Autrement dit est-ce que la résolution prise en assemblée générale approuvant la distribution de la totalité des dividendes à l’un seul des associés peut être qualifiée de donation indirecte consentie par l’associé n’en percevant aucun au profit de celui les percevant en totalité
La qualification de donation a été exclue par un arrêt rendu le 18 décembre 2012 par la chambre commerciale de la Cour de cassation. On peut également citer un arrêt rendu le 9 janvier 2023 par la cour d’appel de Paris (CA Paris pôle 5 ch. 10 9 janv. 2023 n° 21/04503).
L’hypothèse soumise à la cour d’appel de Paris était la suivante : Au cours d’une assemblée générale d’approbation des résultats, les associés ont pris la décision de distribuer la totalité des dividendes à l’un des associés, pourtant minoritaire.
Y voyant matière à requalifier l’opération en donation indirecte, l’administration fiscale a adressé à la société unique bénéficiaire du dividende une proposition de rectification assujettissant aux droits de mutation à titre gratuit l’attribution des sommes qui auraient dû revenir à l’autre associé, titulaire de la majorité des parts de la SARL.
La cour d’appel de Paris a estimé que les éléments permettant de qualifier une donation au sens de l’article 894 du Code civil n’étaient pas réunis notamment car la décision de distribuer des dividendes au profit de l’un des associés n’avait pas été prise par l’autre associé mais par l’organe délibérant de la SARL.
Dit autrement, l’écran de la personnalité morale suppose, d’une part, qu’il soit fait abstraction des décisions prises individuellement par chaque associé de sorte que l’assemblée générale (qui conditionne la transformation des bénéfices en dividendes) ne saurait être appréhendée comme une juxtaposition de ces décisions et, d’autre part, d’admettre que le patrimoine de la société ne saurait se confondre avec celui de ses associés.
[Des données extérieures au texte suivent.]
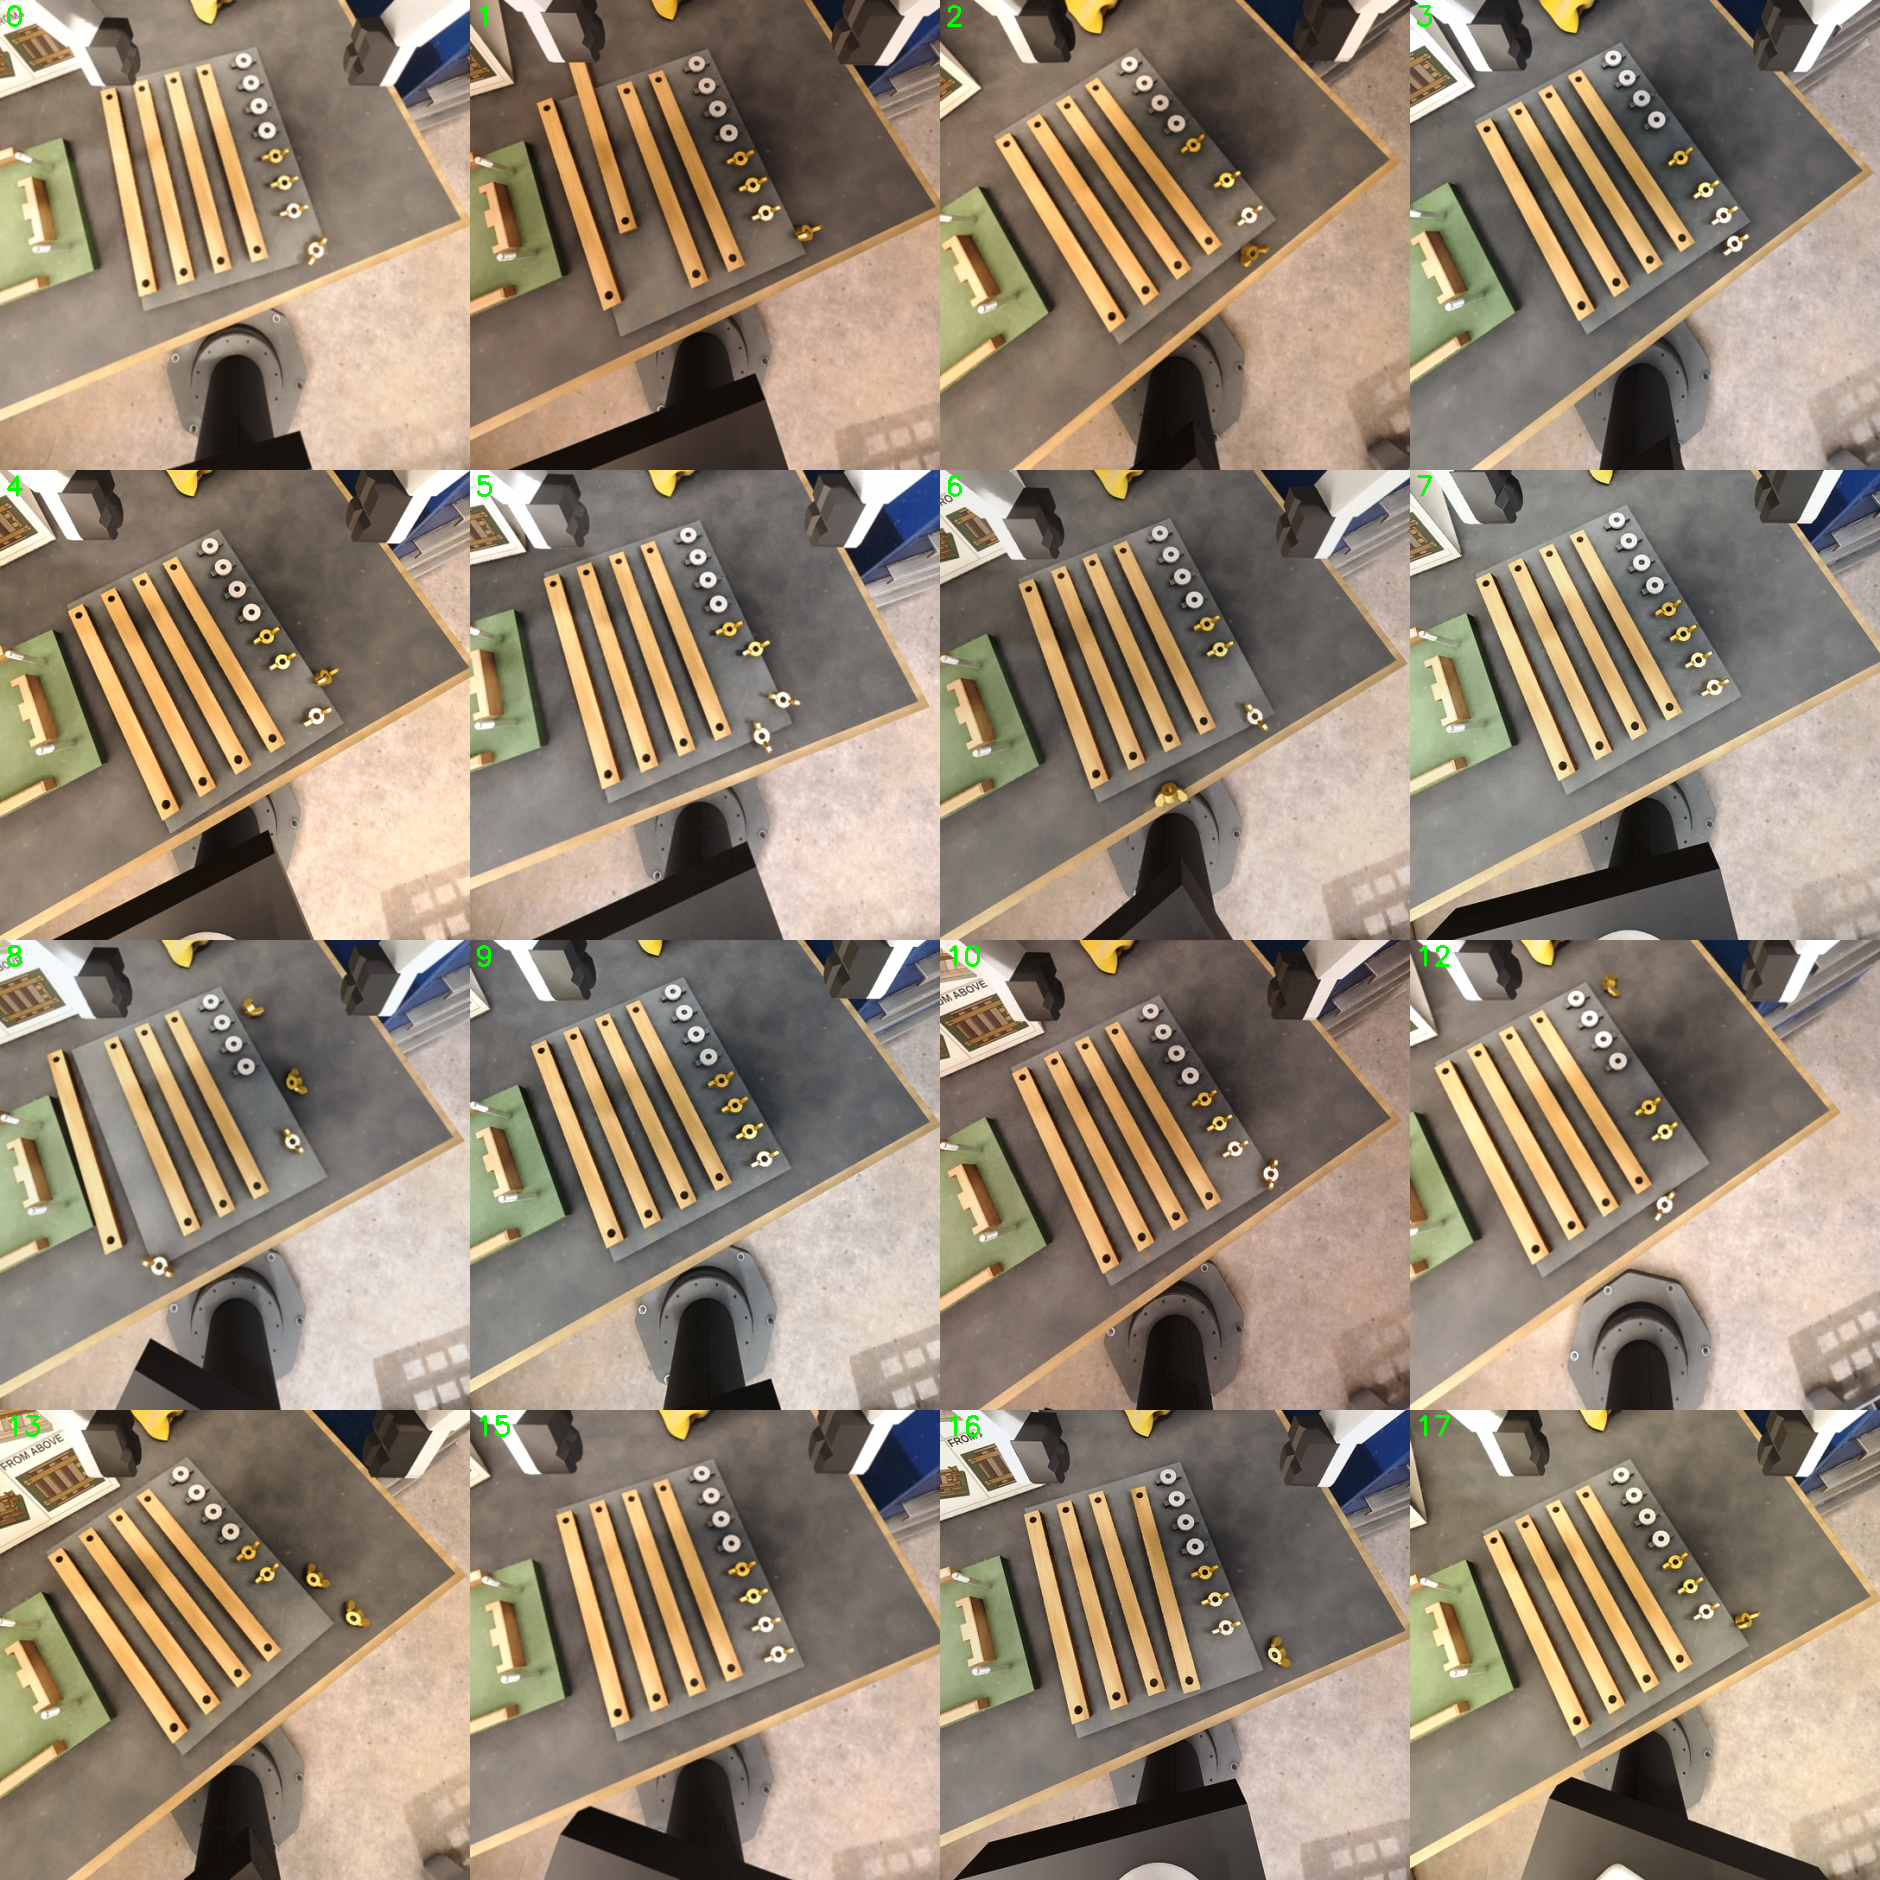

L’animus donandi n’existe pas faute de pouvoir assimiler la décision de l’organe social à une décision de l’associé.
Ces décisions permettent elles pour autant de se considérer à l’abri de toutes contestations ?
Non car la décision aboutissant à une répartition inégale des bénéfices demeure contestable aux yeux de l’administration fiscale : En effet si la qualification de donation indirecte ne paraît pas pouvoir prospérer en l’état d’une jurisprudence faisant de l’écran de la personnalité morale l’alpha et l’Omega de son raisonnement, il n’en demeure pas moins que le Bofip (Bulletin Officiel des Finances Publiques) rappelle que « de telles opérations pourront, le cas échéant, et selon les circonstances propres à chaque affaire, faire l’objet d’une procédure de rectification contradictoire ou d’abus de droit fiscal » (BOI-ENR-DMTG-20-10-10 n°100). Une telle décision n’est donc pas à l’abris de la critique sur le terrain fiscal.